Paul and Jesus (review)

Paul and Jesus. How the Apostle Transformed Christianity. James Tabor. New York: Simon and Schuster, 2012.

This is a marvelous little book which is basic to understanding the “historical Paul.” It’s so simple, elegant, and straightforward, that after reading it, one can’t help wondering why someone hadn’t written it earlier. Not only is it important to understanding the historical Paul, but it’s also important to understanding the historical Jesus — because it is through Paul that we have some of our best information about the early Jesus movement.

James Tabor is a key figure in the growing movement to recognize and understand “Jewish Christianity.” This was the religion of Jesus before Paul came along, which centered on James, the brother of Jesus, during the apostolic period from Jesus’ death to the destruction of the temple (roughly 30 – 70 CE). Tabor is objective but very sympathetic to Paul. He shows not only where Paul diverges from the primitive Jesus movement, but also where he agrees, going through the letters of Paul and explaining countless passages which are familiar to Christians and others who have looked through Paul’s letters.

Incidentally, while I don’t think this ever comes out in any of his books, it’s my understanding that Tabor is also personally a vegetarian. I’ve never seen him integrate vegetarianism in any comprehensive way into discussions of early Christianity, though he does make some statements about John the Baptist, James, and the Ebionites as vegetarians.

Central to this book is his understanding of how Paul saw the resurrection. Briefly, Paul did not think of the resurrection as something physical, but a spiritual resurrection, based on Paul’s own vision of Jesus, which was an apparition or vision of some sort. Also, this vision of Jesus is foundational in Paul’s life and letters and in his understanding of what Christianity was. Paul never knew the earthly Jesus, but based his religion on his own vision of Jesus, not what he picked up from the other disciples.

Another interesting feature of the book is his discussion of Paul’s understanding of the Last Supper.  Many vegetarians are disturbed by the language in the gospels about Jesus asking us to drink his blood and eat his body. Even if understood symbolically, this is very disturbing language to find.  But according to Tabor, this did not originate with Jesus but with Paul himself.

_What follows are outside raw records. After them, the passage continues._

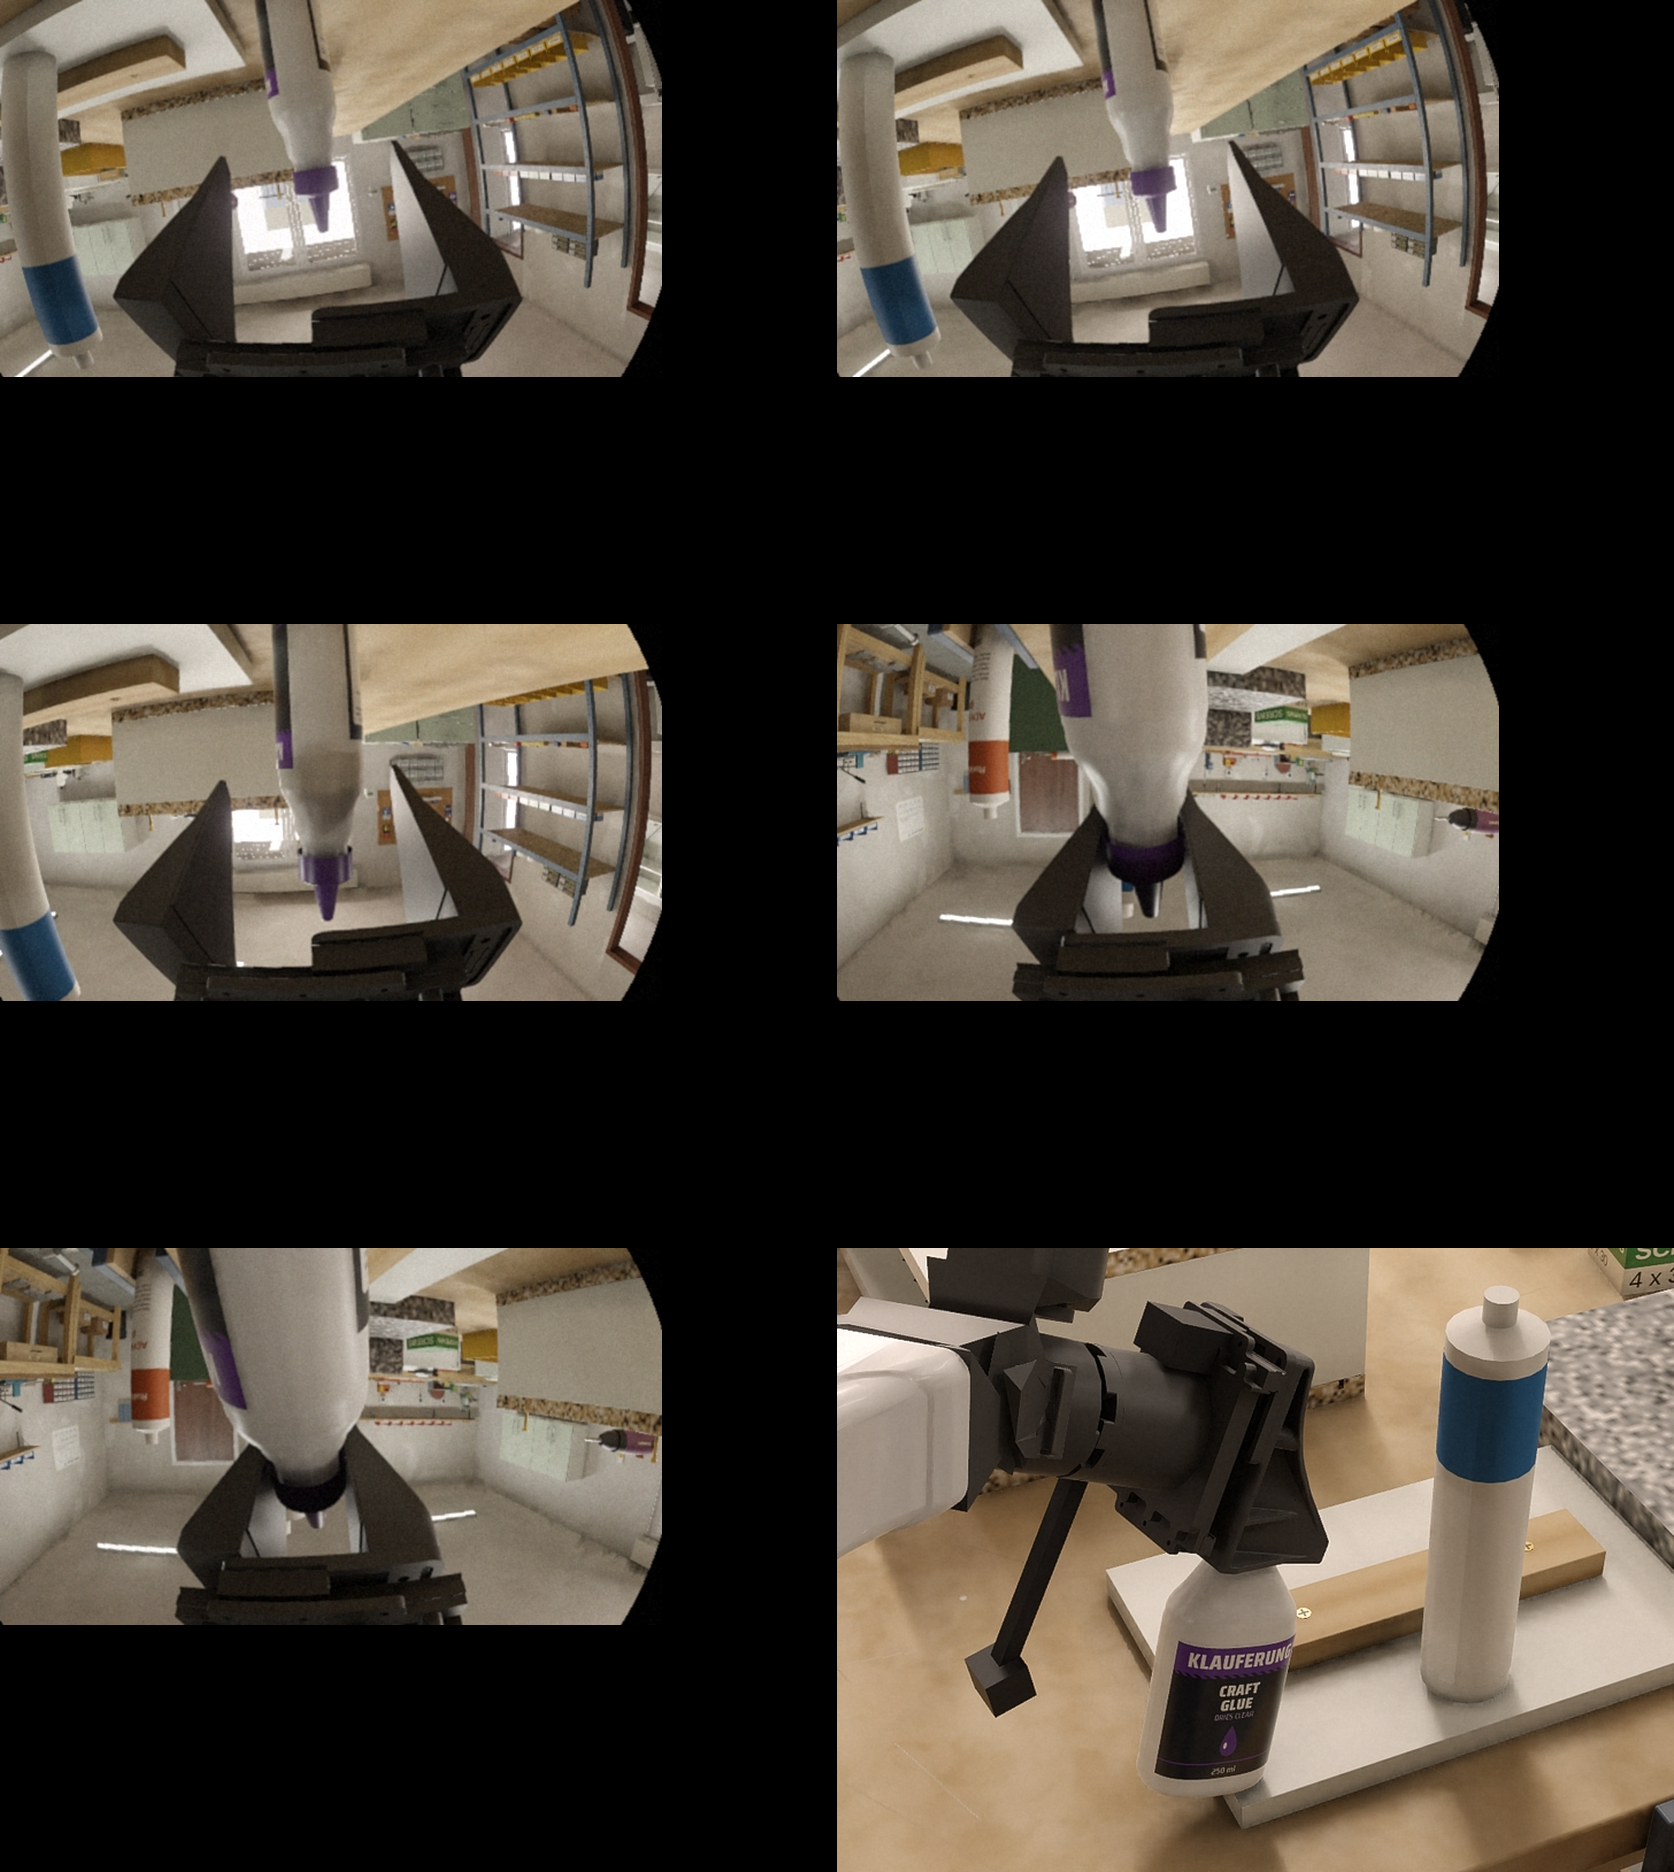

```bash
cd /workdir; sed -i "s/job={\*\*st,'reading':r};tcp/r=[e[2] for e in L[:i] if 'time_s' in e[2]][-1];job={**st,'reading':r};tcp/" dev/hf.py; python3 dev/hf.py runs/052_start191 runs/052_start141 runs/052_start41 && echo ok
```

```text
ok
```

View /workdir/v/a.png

The final chapter on the “battle of the apostles” was especially interesting to me. Tabor makes it clear that all was not well in the early church, and it was not one big happy family.

Tabor equates the “apostolic council” described in Acts 15 with the meeting of Paul with James, Peter, and John described in Galatians 2:1-10. While most people reading this review will likely regard this as a really minor point, and while Tabor’s description is very readable and well-thought out, I don’t think his point of view can be sustained. Galatians describes a private, genial meeting which results in no restrictions whatsoever on gentile converts; Acts describes a large, semi-public meeting which does result in restrictions on gentile converts (e. g. forbidding meat offered to idols), although they are represented as minor. Worse still, in Galatians this meeting precedes the incident at Antioch, where Paul denounces Peter to his face; but in Acts this meeting follows the incident at Antioch.

This makes all the difference in the world; if you follow the account in Acts, you’d think that the apostolic decree solved the problem. But if you read the accounts in Galatians, it sounds as if the apostolic decree created the problem. Paul argues against the decree in Romans 14 and I Corinthians 8–10, and there was likely no resolution afterwards.  (See my book Disciples, chapter 16.)  And, to stress a point which Tabor himself elegantly makes, if there is any discrepancy between Paul and Acts, we must prefer the letters of Paul, who was an eye-witness and a contemporary, to the account in Acts, likely written at least 50 years later.

This is a book I can highly recommend as the starting point for any discussion of Paul. Indeed, it really should be the starting point for any discussion of Jesus as well, as today’s Christianity was heavily influenced by the views of Paul.